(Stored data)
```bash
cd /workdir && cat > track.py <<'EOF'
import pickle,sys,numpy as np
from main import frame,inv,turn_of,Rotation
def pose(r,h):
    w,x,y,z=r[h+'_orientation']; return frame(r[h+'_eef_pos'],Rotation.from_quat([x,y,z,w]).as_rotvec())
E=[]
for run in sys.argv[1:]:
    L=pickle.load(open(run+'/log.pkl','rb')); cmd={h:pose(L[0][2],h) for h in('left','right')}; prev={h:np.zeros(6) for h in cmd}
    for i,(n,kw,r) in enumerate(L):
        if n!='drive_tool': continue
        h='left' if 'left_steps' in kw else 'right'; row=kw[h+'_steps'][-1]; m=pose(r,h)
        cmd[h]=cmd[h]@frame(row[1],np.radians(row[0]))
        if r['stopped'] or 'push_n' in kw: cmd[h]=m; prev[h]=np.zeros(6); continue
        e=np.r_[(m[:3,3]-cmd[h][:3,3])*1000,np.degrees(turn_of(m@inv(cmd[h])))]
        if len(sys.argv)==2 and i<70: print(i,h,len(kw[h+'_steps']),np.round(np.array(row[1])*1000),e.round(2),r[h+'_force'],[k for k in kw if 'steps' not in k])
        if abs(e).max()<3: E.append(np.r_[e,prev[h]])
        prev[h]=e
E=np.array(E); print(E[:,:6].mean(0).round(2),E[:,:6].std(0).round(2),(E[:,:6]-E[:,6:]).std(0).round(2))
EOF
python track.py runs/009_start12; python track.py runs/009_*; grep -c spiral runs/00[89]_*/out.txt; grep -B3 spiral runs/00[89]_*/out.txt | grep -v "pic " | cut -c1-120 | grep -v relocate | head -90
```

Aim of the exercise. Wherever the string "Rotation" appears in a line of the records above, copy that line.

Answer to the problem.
from main import frame,inv,turn_of,Rotation
    w,x,y,z=r[h+'_orientation']; return frame(r[h+'_eef_pos'],Rotation.from_quat([x,y,z,w]).as_rotvec())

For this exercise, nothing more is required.